# 003

IN AUGENSCHEIN - Gespräche über anonymisierte Texte (# 003). Zu Gast: Tristan Marquardt

I.

 

„O ich sah ihre schimmernde Vulva

In allen Farben des Herbstlaubs,

Weinrot und nußbraun und rosa.

Tief bis ins innerste Fruchtfleisch.

Pfirsiche, Thunfisch und Anemonen,

Steinpilze, Austern und Feigen.

All diese Herrlichkeiten, bei Gott,

Kamen mir in den Sinn.

                                       Ficken,

Immer nur ficken, dachte ich, fickend.“

 

 

Der Inhalt könnte reduzierter nicht sein. In der großen Tautologie des Schlusses ist das Wort „ficken“ eigentlich sehr treffend – weil es unsinnlicher kaum sein könnte. Wenn ein Geschlechtsakt beschrieben wird, bei dem man einerseits noch reflektieren kann und den man andererseits deutlich sehen will, dann tut sich da eine Distanz zum Geschehen auf, in der die Selbstthematisierung dieser Sprache stattfindet. Das merkt man bereits daran, dass das ganze Gedicht in Anführungszeichen gesetzt ist: Es ist als Zitat ausgezeichnet. Dazu kommen klare Pathosmarkierungen wie „O“ und „bei Gott“. Gerade das „bei Gott“ aber, hinter dem sich das homerische „bei Zeus“ verbirgt, scheint in der Opulenz des dichterischen Duktus unangebracht, spielt in ein episches Register hinein. Formal ist es schon gut gemacht, wie das „Ficken“ bei Einhaltung der Zeilenlänge ganz alleine steht: Das ist schon sehr konsequent. Diese Herausstellung scheint mir aber auch ein Hinweis darauf, dass der Text sich nicht ganz traut, sich ohne den Effekt nicht genügt. Wozu diese vielen unsichtbaren Ausrufezeichen?

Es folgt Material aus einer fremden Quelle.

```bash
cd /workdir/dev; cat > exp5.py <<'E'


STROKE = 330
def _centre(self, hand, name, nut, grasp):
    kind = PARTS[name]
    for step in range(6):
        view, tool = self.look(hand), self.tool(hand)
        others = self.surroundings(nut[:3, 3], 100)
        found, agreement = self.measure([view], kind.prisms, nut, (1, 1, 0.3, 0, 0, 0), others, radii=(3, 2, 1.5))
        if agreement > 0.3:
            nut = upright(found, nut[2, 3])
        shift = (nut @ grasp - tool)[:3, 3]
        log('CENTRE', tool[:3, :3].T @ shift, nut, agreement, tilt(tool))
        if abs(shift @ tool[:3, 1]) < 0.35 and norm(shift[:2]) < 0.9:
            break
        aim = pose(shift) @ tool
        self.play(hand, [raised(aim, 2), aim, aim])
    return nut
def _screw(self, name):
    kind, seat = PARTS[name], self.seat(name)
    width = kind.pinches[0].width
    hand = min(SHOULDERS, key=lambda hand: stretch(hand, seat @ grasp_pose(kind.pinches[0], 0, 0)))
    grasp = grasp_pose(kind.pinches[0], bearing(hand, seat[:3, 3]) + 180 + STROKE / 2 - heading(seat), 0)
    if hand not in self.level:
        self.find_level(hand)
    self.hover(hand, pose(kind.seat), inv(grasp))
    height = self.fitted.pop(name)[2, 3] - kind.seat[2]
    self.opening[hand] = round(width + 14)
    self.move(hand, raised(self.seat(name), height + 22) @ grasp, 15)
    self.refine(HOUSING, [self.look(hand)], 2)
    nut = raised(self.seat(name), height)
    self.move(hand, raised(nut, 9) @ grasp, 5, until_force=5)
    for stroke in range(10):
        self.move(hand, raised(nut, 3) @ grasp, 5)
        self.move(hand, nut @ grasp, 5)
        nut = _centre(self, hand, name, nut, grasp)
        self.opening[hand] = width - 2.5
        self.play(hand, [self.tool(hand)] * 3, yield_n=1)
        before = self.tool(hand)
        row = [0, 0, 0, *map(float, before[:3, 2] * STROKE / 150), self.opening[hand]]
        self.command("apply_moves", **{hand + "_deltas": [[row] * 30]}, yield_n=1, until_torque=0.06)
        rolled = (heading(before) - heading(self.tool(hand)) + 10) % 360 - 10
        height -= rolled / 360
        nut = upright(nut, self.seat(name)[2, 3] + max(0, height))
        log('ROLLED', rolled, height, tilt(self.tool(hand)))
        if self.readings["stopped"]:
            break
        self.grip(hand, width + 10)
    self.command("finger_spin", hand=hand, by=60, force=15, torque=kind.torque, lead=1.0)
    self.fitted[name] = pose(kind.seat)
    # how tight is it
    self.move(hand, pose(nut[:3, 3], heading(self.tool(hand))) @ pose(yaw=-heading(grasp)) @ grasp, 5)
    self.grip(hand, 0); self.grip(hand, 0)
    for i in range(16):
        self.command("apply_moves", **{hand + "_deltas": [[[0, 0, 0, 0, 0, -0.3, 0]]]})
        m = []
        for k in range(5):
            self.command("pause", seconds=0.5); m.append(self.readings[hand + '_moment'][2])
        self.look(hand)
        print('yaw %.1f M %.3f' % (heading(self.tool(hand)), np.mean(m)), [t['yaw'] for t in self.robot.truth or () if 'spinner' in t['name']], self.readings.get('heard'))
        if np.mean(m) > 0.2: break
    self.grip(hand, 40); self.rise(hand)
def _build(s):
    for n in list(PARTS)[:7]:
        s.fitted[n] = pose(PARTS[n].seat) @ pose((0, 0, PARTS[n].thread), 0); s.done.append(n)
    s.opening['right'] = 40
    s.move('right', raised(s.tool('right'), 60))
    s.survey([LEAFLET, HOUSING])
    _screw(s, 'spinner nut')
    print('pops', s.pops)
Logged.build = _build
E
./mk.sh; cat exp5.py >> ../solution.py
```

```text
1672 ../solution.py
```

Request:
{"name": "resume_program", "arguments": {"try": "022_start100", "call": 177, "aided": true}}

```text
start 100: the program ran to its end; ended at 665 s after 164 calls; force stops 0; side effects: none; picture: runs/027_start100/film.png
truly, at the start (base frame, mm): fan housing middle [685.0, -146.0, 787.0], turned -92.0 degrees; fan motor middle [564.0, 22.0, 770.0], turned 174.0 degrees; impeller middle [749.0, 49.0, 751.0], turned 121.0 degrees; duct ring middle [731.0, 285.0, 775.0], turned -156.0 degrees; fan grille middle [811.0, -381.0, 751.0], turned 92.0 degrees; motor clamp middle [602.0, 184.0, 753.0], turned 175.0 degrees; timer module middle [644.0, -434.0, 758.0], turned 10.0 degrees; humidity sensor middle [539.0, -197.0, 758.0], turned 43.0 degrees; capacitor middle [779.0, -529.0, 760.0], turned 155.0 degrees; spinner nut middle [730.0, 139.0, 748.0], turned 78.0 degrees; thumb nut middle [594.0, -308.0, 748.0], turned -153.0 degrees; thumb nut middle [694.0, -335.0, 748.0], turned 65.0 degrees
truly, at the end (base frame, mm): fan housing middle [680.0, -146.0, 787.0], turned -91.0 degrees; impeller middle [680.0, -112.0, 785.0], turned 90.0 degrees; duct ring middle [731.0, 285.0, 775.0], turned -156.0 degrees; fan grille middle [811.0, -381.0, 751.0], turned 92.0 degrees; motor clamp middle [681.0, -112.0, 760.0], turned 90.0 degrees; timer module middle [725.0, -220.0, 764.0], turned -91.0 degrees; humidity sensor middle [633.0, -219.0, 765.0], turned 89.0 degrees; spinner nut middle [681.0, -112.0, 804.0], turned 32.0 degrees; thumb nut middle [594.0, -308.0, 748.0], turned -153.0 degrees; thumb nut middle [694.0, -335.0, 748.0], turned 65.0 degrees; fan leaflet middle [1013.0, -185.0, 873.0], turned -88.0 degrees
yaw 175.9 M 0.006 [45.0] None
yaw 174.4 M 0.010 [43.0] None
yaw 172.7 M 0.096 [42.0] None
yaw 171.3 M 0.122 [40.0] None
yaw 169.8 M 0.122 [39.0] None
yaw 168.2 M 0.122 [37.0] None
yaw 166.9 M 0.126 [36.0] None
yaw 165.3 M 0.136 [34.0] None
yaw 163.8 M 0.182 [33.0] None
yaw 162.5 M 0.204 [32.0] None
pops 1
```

Aus diesem Widerspruch von inszeniertem Hochdruck und ausgestellter Distanz würden Sie also ableiten, dass es sich um einen schüchternen Text handelt?

Ein schüchterner Text, ja, ein sehr schüchterner Text. Es soll offenbar ein Gegensatz hergestellt werden zwischen der Sprache des ersten Abschnittes, schillernd, voller Assonanzen und Halbreime, und auf der anderen Seite dem dreimaligen Kontrastwort „Ficken“. Aber dieser Kontrast kommt nicht zur Wirkung, weil die ersten Zeilen in ihrer Ironie ja implizit schon beinhalten, was die letzten dann explizit machen. Spannender ist die Schlussbewegung als solche. Sie kehrt die von Anfang an aufgebaute Distanz des Begehrens in radikale Präsenz um – das ist das gebrochene, spannende Moment. Dass man aber dafür dann die steifste aller grammatikalischen Formen, das Partizip, nehmen muss – naja (lacht). Die Uneigentlichkeit des Sprechens lässt sich hier auch in kleinen Details beobachten. Der Fruchtfleisch-Vergleich ist auf der Ebene der Sichtbarkeit schon auf die Pfirsiche zugeschrieben – aber das Innerste der Frucht ist ja gerade das, was sich der Sichtbarkeit entzieht. Da wird also bereits das Imaginäre aufgerufen und damit auch die Uneigentlichkeit dieses ganzen Sehens.

Die Imagination als optische Kulinarik?

Ja, um sie zu verspeisen, „all diese Herrlichkeiten“. Das finde ich schön, dass hier „Herrlichkeiten“ gesetzt sind, das ist – zumindest gendertheoretisch – das beste Wort für diese Stelle. Eine so unglaublich männliche Perspektive kann nur als herrlich bezeichnet werden.